Anklage ohne konkrete Straftat

In Hamburg wird an einem Kurden vor Gericht ein zweifelhafter Terrorbegriff exerziert

  • Martin Dolzer, Hamburg
  • Lesedauer: 3 Min.
In Hamburg hat zu Wochenbeginn das Verfahren gegen den kurdischen Politiker Ali Ihsan Kitay begonnen, das als Musterprozess für weitere ähnliche Anklagefälle gelten kann.

Eine konkrete Straftat wird Ali Ihsan Kitay nicht vorgeworfen. Trotzdem muss der in Deutschland anerkannte Flüchtling damit rechnen, dass das Verfahren, das am Montag vor dem Oberlandesgericht (OLG) in Hamburg begann und vorerst auf 30 Prozesstage bis zum Dezember 2012 terminiert ist, für ihn mit einer Freiheitsstrafe endet. Dieses Paradoxon erklärt sich aus der Konstruktion des Paragrafen 129 b Strafgesetzbuch, dessen Verletzung Kitay vorgeworfen wird. Erst 2002, nach den Anschlägen auf das World Trade Center in New York eingeführt, erklärt der Paragraf die Unterstützung oder Mitgliedschaft in einer Vereinigung im Ausland zur Straftat, wenn diese dort als terroristisch eingestuft wird. Voraussetzung ist eine entsprechende Ermächtigung durch das Bundesministerium für Justiz (BMJ).

Seit Oktober 2011 sitzt der 47 Jahre alte Ali Ihsan Kitay in Untersuchungs-, die meiste Zeit in Isolationshaft. Kitay habe von 2007 bis 2008 in Norddeutschland als Kader der PKK die Region Hamburg geleitet und sich auch an Aktionen der Organisation im Nordirak beteiligt, so die Bundesanwaltschaft.

Als 1994 in einem groß angelegten Prozess 19 vermeintliche Mitglieder der Kurdischen Arbeiterpartei PKK vor dem OLG Düsseldorf angeklagt und zum Teil verurteilt wurden, war noch eine breite Solidarisierung mit den Angeklagten die Folge. Der damalige Generalbundesanwalt Rebmann fuhr schweres Geschütz auf und erklärte die PKK vor dem Verfahren zum »Hauptfeind der inneren Sicherheit«. Gleichwohl: Der Prozess wurde von internationaler Kritik an der menschenrechtswidrigen Verfahrensführung sowie an den Menschenrechtsverletzungen in der Türkei begleitet. Der Versuch, die PKK gemäß Paragraf 129 a als terroristisch zu definieren, scheiterte daran, dass der PKK in der Bundesrepublik keine terroristischen Handlungen vorzuwerfen waren. Von 1997 bis heute wurden vermeintliche PKK-Mitglieder deshalb nach dem Vereinsgesetz oder Paragraf 129 (Mitgliedschaft oder Unterstützung einer kriminellen Vereinigung) verurteilt. Mit der Schaffung des Paragrafen 129 b ist nun eine Anklage auch wegen angeblicher Straftaten im Ausland möglich.
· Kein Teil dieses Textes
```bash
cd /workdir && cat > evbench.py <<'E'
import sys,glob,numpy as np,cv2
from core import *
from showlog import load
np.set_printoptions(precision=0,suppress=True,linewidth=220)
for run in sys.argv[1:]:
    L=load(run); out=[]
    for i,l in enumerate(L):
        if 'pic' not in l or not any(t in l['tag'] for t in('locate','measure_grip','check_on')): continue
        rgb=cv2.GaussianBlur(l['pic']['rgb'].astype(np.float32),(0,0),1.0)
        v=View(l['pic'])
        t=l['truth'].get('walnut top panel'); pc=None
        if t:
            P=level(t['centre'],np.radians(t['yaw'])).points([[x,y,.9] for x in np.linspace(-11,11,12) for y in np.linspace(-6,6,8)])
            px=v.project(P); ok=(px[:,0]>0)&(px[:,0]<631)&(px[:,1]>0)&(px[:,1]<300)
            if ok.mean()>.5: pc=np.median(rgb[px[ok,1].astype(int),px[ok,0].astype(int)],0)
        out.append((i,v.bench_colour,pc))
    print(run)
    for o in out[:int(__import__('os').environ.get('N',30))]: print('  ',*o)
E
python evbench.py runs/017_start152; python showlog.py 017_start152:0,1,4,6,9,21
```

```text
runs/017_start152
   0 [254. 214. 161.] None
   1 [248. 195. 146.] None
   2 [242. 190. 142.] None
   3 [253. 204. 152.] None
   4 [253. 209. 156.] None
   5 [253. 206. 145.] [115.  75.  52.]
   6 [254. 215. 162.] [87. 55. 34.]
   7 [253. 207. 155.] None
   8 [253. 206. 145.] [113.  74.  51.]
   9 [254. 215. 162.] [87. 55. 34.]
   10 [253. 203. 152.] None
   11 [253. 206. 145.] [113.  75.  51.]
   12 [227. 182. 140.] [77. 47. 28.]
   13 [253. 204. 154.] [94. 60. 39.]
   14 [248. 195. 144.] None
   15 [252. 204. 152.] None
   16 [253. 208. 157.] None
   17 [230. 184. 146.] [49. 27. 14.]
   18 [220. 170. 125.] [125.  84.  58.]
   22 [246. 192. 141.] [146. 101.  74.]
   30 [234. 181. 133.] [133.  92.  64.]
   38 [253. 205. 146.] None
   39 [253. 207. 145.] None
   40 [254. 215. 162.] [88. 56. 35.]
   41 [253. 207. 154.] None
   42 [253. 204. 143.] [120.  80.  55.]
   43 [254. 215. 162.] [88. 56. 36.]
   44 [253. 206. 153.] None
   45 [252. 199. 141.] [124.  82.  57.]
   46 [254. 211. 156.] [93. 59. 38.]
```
Parallel wird seit Mitte der 90er Jahre die kurdische Frage unter weitgehender Ausblendung der Hintergründe des Konflikts öffentlich als Terrorproblem dargestellt. Selbst in der gesellschaftlichen Linken blieb die Denunzierung des Befreiungskampfes nicht ohne Folgen. Das jetzige Verfahren vor dem OLG Hamburg ist seit 1994 jedoch der erste Versuch, einen Terrorvorwurf auch auf juristischer Ebene zu exerzieren.

Rechtsanwalt Carsten Gericke spricht von einer Instrumentalisierung der Strafjustiz mit Hilfe des Paragrafen 129 b. Mit der Ermächtigung durch das Justizministerium folge die strafrechtliche Verfolgung strategischen und außenpolitischen Interessen. Zudem halte die Bundesanwaltschaft wesentliche Akten zurück. Hierdurch werde das Recht auf ein faires Verfahren und »Waffengleichheit« der Prozessbeteiligten verletzt.

Ali Ihsan Kitay saß in der Türkei mehr als 20 Jahre im Gefängnis und wurde dort mehrfach gefoltert. In einer politischen Erklärung beschrieb er seine Erlebnisse eindrücklich. »Immer wieder kommen mir schreckliche Bilder ins Gedächtnis. Da sämtliche demokratischen Wege verschlossen sind und jeder Mensch von Kindheit an täglich mit unerträglichem Unrecht konfrontiert war und auch heute ist, bleibt vielen Menschen nur der Weg in die Berge«, so Kitay.